Stop Procrastinating Already and Put a Plan Together

Procrastination is “the avoidance of doing an important task which needs to be accomplished.”

We’ve all been there. There’s something we want to do, something we want to finish, something we want to accomplish, and we just keep putting it off. What’s the deal about that anyway? Laziness? Apathy? It’s something that really isn’t that important at the moment, so we put it off until it becomes important, very important. Then it’s more likely to get done.

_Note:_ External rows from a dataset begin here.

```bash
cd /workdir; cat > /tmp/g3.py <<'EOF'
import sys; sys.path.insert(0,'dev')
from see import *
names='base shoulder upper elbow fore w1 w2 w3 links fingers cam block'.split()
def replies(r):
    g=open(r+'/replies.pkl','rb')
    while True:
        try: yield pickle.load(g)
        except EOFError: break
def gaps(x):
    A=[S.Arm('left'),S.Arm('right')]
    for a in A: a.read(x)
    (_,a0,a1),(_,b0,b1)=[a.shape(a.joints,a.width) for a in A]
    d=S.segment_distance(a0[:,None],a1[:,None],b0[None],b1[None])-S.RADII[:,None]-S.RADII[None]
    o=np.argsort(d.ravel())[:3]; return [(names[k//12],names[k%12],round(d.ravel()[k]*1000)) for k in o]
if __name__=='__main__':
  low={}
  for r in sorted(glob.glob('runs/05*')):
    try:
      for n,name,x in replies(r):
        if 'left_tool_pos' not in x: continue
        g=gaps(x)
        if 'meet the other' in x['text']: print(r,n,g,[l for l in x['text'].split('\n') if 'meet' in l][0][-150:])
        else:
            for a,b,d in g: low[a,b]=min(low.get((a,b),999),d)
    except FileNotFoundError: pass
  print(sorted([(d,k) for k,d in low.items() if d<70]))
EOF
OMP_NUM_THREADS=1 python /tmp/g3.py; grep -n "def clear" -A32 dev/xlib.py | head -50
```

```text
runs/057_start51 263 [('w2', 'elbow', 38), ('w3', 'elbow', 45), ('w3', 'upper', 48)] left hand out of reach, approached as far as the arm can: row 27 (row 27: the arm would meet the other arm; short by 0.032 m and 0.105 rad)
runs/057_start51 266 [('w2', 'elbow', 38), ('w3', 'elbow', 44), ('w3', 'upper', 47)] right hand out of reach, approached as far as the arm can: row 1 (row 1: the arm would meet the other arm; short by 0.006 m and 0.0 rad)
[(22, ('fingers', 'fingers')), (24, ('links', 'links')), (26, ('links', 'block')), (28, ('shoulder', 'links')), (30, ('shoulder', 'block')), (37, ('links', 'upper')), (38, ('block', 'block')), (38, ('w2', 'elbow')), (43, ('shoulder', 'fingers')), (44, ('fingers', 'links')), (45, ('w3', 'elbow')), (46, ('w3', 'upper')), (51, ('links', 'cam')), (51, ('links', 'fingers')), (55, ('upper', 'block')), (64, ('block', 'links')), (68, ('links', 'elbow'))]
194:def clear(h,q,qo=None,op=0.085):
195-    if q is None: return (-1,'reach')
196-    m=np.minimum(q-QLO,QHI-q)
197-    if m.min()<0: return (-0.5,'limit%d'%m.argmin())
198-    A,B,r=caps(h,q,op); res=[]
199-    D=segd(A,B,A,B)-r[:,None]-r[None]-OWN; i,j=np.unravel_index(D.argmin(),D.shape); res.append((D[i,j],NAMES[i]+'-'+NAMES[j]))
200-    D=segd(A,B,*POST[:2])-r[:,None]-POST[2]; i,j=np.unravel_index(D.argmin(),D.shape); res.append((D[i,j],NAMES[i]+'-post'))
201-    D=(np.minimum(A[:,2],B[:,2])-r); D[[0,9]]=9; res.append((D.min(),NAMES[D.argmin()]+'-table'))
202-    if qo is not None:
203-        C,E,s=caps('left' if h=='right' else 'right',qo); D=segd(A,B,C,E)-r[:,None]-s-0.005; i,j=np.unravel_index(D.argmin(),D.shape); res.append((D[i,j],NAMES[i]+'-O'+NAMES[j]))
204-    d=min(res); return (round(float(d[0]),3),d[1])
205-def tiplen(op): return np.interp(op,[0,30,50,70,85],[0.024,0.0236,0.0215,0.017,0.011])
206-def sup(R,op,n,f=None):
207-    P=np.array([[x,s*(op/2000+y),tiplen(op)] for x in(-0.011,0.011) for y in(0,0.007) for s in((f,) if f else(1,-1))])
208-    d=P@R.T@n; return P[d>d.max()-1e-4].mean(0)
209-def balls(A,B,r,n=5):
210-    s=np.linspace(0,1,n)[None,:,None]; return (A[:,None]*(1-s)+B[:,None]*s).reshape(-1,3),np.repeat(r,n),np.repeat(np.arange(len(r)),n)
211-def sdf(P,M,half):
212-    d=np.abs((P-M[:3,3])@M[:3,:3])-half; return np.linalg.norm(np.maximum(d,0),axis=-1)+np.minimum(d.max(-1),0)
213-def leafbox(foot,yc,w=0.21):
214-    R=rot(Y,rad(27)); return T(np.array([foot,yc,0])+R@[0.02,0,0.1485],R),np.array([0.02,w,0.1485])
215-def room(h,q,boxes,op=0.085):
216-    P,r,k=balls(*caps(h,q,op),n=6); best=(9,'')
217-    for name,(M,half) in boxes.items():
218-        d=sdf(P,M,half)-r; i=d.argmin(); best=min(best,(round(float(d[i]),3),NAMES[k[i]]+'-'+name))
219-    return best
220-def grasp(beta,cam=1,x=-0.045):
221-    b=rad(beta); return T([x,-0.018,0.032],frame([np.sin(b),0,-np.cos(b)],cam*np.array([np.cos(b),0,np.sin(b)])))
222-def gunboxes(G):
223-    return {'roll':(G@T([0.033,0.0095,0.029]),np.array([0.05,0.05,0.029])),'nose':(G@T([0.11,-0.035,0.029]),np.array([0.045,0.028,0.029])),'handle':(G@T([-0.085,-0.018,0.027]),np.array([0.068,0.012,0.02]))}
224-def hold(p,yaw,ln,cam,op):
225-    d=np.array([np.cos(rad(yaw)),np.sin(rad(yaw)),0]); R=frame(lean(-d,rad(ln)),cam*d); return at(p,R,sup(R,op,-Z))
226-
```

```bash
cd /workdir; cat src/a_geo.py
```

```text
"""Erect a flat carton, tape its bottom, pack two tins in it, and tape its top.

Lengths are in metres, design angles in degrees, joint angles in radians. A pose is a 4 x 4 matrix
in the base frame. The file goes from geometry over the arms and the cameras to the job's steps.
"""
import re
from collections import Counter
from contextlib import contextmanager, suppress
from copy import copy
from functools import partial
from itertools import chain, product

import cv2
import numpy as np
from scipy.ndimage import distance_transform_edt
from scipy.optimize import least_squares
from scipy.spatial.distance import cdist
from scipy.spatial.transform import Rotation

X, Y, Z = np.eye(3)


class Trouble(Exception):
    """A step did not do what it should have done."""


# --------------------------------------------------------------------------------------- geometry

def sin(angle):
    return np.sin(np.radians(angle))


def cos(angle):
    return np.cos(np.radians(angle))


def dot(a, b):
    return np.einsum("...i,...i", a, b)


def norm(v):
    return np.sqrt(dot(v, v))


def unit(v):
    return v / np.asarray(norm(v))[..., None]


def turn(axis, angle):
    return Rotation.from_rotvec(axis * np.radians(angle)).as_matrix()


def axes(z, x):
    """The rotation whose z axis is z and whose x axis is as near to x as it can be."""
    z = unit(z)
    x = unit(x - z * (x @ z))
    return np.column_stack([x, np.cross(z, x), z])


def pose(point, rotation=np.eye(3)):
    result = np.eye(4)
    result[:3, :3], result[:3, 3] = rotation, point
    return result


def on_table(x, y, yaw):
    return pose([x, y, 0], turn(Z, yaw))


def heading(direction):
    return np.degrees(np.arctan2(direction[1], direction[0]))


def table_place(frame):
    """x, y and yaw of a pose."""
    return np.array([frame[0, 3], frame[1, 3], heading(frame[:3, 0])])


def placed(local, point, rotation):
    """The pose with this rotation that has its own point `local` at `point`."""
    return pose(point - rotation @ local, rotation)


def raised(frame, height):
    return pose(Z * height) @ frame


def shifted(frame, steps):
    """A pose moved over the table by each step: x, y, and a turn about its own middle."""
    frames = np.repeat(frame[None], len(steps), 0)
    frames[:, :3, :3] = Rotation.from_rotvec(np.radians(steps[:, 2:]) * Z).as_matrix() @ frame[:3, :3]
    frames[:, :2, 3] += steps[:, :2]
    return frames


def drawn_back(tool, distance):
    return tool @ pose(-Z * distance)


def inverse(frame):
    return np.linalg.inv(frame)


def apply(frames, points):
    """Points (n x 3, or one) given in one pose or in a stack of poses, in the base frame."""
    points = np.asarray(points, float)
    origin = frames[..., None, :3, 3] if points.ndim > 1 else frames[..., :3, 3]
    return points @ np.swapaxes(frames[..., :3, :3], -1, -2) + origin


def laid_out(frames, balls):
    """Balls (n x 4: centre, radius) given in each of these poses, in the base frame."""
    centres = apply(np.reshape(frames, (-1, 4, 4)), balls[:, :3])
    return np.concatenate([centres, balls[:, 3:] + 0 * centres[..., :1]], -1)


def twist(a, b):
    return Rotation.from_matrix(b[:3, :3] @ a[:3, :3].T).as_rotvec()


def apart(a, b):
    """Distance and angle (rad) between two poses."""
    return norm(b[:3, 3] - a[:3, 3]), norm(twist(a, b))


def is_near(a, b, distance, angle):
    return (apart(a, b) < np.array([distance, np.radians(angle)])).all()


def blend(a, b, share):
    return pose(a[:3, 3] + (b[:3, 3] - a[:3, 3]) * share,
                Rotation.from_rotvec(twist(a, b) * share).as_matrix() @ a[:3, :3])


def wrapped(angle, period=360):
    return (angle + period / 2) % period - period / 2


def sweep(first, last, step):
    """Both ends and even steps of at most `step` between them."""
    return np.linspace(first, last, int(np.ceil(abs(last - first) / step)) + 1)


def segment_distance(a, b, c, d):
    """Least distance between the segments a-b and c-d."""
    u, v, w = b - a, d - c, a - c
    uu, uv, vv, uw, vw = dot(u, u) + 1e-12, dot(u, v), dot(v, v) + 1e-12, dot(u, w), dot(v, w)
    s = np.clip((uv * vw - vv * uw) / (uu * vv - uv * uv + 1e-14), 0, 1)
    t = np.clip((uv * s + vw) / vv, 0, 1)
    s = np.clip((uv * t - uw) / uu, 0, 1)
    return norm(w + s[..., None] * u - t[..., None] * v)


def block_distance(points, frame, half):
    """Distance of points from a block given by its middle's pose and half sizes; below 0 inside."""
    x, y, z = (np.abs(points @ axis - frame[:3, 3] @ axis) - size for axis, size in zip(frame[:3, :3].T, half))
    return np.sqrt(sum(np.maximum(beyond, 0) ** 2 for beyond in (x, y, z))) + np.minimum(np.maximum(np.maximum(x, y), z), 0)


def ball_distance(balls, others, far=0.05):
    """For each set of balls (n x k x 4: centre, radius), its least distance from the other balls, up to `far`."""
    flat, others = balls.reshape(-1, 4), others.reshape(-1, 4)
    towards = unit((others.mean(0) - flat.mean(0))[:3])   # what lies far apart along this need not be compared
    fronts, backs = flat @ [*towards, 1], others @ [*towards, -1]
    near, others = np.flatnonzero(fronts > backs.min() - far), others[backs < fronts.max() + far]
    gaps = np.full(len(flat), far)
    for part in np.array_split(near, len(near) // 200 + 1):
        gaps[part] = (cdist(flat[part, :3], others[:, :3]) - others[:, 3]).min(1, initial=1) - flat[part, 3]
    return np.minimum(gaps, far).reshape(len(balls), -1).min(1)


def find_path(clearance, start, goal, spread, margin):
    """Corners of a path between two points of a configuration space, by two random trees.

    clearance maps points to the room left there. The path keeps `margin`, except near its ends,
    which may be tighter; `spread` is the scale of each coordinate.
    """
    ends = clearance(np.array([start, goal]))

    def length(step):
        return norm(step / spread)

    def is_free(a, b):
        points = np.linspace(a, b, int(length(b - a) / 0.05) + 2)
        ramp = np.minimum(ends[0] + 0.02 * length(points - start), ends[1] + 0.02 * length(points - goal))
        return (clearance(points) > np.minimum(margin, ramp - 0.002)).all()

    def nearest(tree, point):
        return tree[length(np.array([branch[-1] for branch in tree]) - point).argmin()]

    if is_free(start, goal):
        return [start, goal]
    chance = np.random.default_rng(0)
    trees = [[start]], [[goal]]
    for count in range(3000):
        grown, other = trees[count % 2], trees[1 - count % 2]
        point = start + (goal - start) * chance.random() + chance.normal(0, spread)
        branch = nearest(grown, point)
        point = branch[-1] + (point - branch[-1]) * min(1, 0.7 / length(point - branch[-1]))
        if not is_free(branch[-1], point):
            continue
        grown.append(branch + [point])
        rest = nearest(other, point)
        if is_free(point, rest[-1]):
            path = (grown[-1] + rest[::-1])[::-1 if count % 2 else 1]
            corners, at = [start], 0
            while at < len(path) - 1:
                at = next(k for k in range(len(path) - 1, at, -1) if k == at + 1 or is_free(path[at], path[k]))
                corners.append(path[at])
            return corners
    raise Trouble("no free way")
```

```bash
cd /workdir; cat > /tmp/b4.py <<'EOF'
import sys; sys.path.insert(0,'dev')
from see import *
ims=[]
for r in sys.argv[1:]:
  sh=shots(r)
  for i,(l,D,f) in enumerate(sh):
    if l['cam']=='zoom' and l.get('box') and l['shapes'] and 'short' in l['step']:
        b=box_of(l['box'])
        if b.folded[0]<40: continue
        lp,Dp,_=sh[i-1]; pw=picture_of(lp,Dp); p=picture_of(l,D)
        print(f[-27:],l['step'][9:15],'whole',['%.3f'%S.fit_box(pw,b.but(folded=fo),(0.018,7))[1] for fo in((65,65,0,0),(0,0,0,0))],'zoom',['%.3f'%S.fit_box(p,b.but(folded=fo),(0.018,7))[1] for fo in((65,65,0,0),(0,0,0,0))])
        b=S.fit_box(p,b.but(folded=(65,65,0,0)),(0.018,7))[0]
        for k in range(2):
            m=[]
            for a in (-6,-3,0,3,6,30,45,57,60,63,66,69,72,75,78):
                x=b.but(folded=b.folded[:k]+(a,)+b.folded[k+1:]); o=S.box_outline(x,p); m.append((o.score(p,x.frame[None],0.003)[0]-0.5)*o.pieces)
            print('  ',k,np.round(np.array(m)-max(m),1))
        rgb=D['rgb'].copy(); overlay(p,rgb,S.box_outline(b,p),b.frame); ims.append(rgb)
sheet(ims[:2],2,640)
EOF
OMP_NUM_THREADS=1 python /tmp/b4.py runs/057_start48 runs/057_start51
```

Let’s talk about it some more today. To tell you the truth, I have been procrastinating about writing this article. And then suddenly there was something I decided I really needed to do and so I put a plan together to get something done. And so the procrastination article became more important to get completed.

Why do people procrastinate? 

“Procrastination is not just avoiding or delaying a task,” says David Ballard, head of the American Psychological Association’s Center for Organizational Excellence. “It also has to include an aspect that’s counterproductive, irrational or unnecessary.”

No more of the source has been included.